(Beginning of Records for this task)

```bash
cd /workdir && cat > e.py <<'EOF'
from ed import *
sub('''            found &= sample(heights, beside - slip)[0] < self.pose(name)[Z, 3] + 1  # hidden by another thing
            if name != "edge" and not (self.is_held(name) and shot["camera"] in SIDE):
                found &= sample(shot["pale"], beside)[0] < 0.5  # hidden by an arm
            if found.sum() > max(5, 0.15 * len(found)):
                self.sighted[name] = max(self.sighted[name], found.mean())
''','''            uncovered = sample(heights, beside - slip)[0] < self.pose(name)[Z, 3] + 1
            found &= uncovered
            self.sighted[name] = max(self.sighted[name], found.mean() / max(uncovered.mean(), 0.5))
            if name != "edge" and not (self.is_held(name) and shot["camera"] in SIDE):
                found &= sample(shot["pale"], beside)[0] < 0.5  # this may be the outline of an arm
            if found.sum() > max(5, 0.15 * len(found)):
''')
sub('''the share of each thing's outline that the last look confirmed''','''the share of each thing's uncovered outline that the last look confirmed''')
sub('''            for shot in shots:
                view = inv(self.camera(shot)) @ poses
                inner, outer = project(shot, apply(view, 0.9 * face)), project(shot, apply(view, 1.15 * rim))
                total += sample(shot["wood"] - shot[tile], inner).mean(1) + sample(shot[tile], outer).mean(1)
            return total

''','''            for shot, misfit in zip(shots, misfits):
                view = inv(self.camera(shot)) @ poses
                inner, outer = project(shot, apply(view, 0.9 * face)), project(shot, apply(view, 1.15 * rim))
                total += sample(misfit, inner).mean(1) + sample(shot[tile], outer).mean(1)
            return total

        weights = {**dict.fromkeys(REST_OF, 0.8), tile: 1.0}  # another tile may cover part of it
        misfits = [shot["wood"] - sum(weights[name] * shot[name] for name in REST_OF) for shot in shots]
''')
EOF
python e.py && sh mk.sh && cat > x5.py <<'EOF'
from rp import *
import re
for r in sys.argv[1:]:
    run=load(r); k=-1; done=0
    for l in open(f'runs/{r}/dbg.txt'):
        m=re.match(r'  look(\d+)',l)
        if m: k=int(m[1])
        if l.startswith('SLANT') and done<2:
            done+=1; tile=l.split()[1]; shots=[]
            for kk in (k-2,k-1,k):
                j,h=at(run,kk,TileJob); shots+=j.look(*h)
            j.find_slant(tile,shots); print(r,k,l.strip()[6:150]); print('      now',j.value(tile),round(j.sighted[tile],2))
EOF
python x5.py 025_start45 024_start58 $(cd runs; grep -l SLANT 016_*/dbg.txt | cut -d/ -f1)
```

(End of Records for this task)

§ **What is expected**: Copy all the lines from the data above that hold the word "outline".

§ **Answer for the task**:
                found &= sample(shot["pale"], beside)[0] < 0.5  # this may be the outline of an arm
sub('''the share of each thing's outline that the last look confirmed''','''the share of each thing's uncovered outline that the last look confirmed''')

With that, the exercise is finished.